このような処理は、ユーザがいずれかのアイコンを選択するまで、位置判定部4a及び表示制御部4bがステップST1及びST2の処理を繰り返し行うことで可能となる。あるいは、接続したい無線通信機器をユーザが移動させて他の無線通信機器と離してから、再度ステップST1及びST2の処理を行うよう入力部7を介して車載機器1に指示を与えることでも、対応可能である。
【0047】
なお、上記では、アンテナ2が2本設けられた場合を例に説明をした。しかしながら、アンテナ2を3本以上設けてもよい。アンテナ2の本数が多いほど、位置判定部4aは、各無線通信機器が存在する場所を絞り込んで判定することが可能になる。
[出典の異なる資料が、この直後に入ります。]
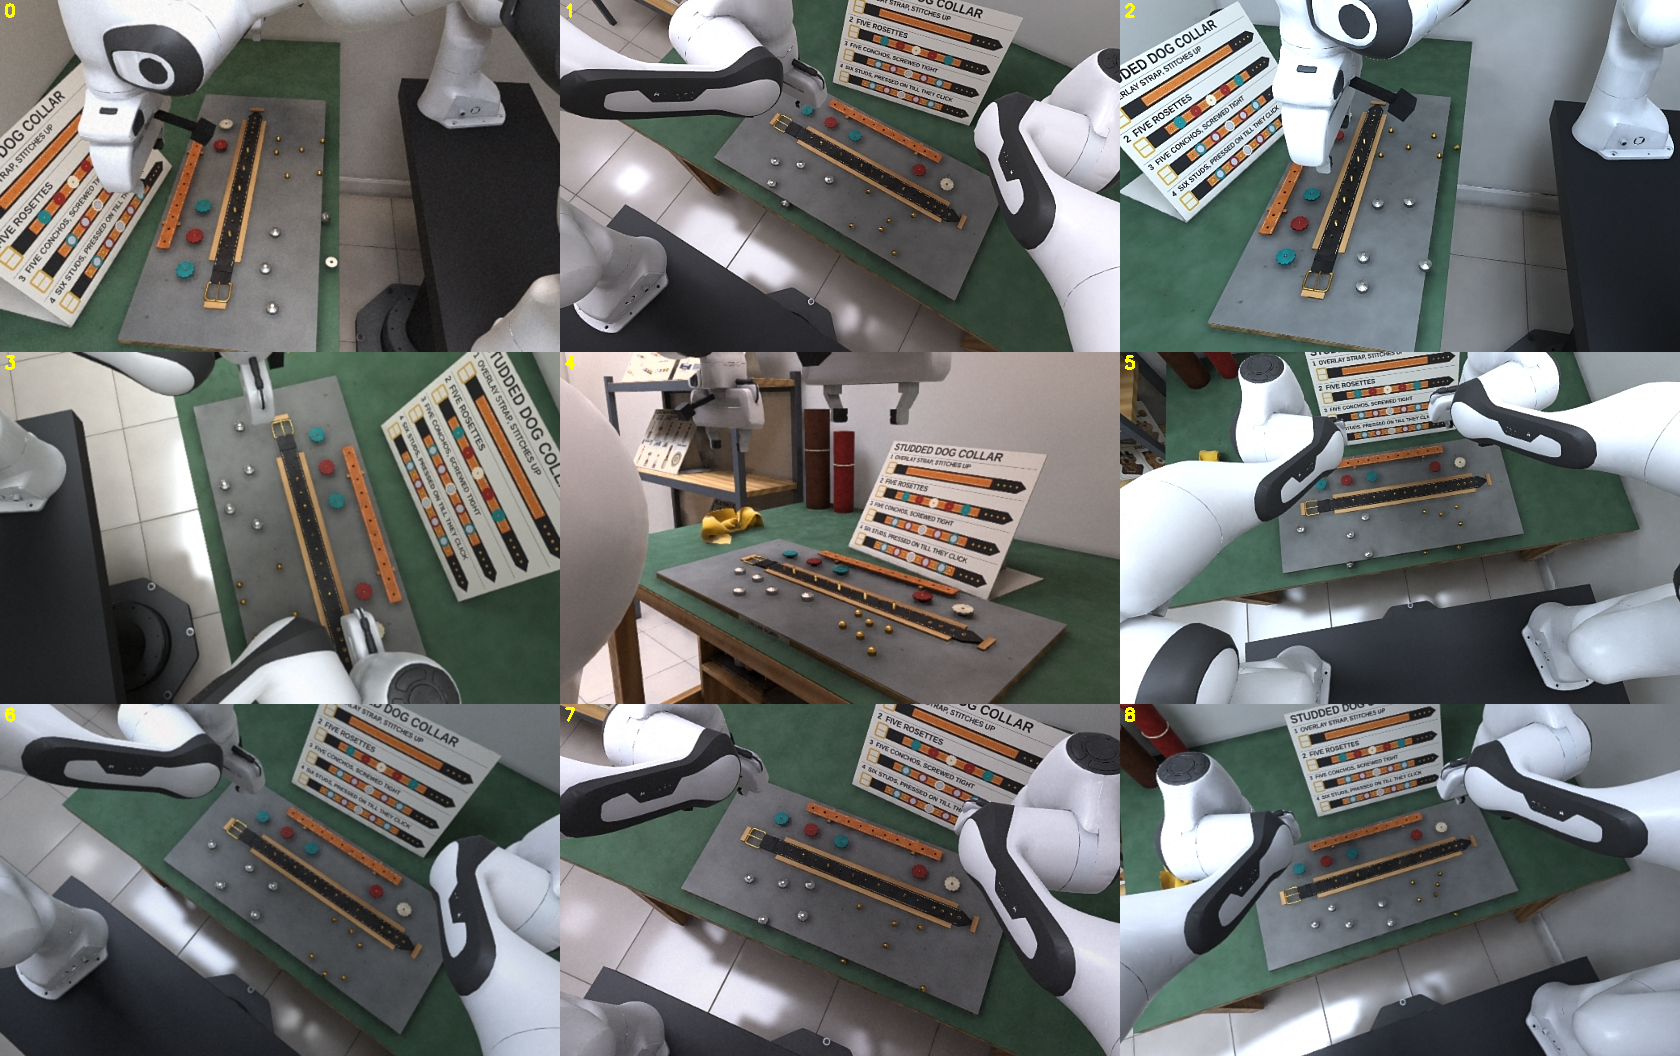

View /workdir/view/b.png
例えば車室に設けられた既存のアンテナを、3本目のアンテナ2として用いてもよい。もちろん、車載機器1に3本目のアンテナを備えてもよい。車載機器1に全てのアンテナ2を備えるようにすれば、車両内に別途アンテナを追加すること、既存のアンテナと車載機器1との配線作業を行うこと等が不要になって、コストダウンが図れる。
【0048】
また、上記では、位置判定部4a及び表示制御部4bを、カーナビゲーション装置、ディスプレイオーディオ等の装置と一体的に設けた場合を例に説明をした。しかしながら、位置判定部4a及び表示制御部4bは、電波強度検知回路3、表示部5及び記憶部6との間で信号の送受信が可能に設けてあればよく、位置判定部4a及び表示制御部4bだけで1つの車載機器を構成していてもよい。
【0049】
以上のように、この実施の形態1に係る車載機器1によれば、位置判定部4aは、無線通信機器により送信されて複数のアンテナ2それぞれにより受信された電波の強度、または、無線通信機器により送信されて複数のアンテナ2それぞれにより受信された電波の強度のアンテナ間での差分に基づき、車室内に持ち込まれた複数の無線通信機器それぞれの位置を判定するので、アンテナ2が座席と対応して設置されていなくとも、各無線通信機器の位置を判定できる。そして、表示制御部4bは、位置判定部4aが出力した判定結果を用いて、複数の無線通信機器それぞれの車室内での位置を示しユーザに無線接続する無線通信機器を選択させるための画像信号を、表示部5に出力するので、ユーザが表示の中から無線接続したい無線通信機器を選択しやすくなる。
【0050】
また、位置判定部4aは、電波の強度及び当該強度の複数のアンテナ間での差分を用いて、位置を判定することとした。従って、無線通信機器の位置が、さらに絞り込まれて判定される。
【0051】
また、表示制御部4bは、複数の無線通信機器それぞれの識別情報をも示した画像信号を出力することとした。従って、ユーザは、無線通信機器の識別情報を確認しながら、接続したい無線通信機器の選択作業を行うことができる。
【0052】
なお、本願発明はその発明の範囲内において、実施の形態の任意の構成要素の変形、もしくは実施の形態の任意の構成要素の省略が可能である。
【産業上の利用可能性】
【0053】
以上のように、この発明に係る車載機器は、アンテナが座席と対応して設置されていなくとも、無線通信機器の位置を判定でき、ユーザが表示の中から無線接続したい無線通信機器を選択しやすくなるため、座席と対応してアンテナを設置することが難しい車両に搭載して用いるのに適している。
【符号の説明】
【0054】
1 車載機器、2,2a,2b アンテナ、3 電波強度検知回路、4 制御部、4a 位置判定部、4b 表示制御部、4c 処理実行部、5 表示部、6 記憶部、7 入力部、10a,10b,10c 無線通信機器、100 処理回路、101 メモリ、102 CPU。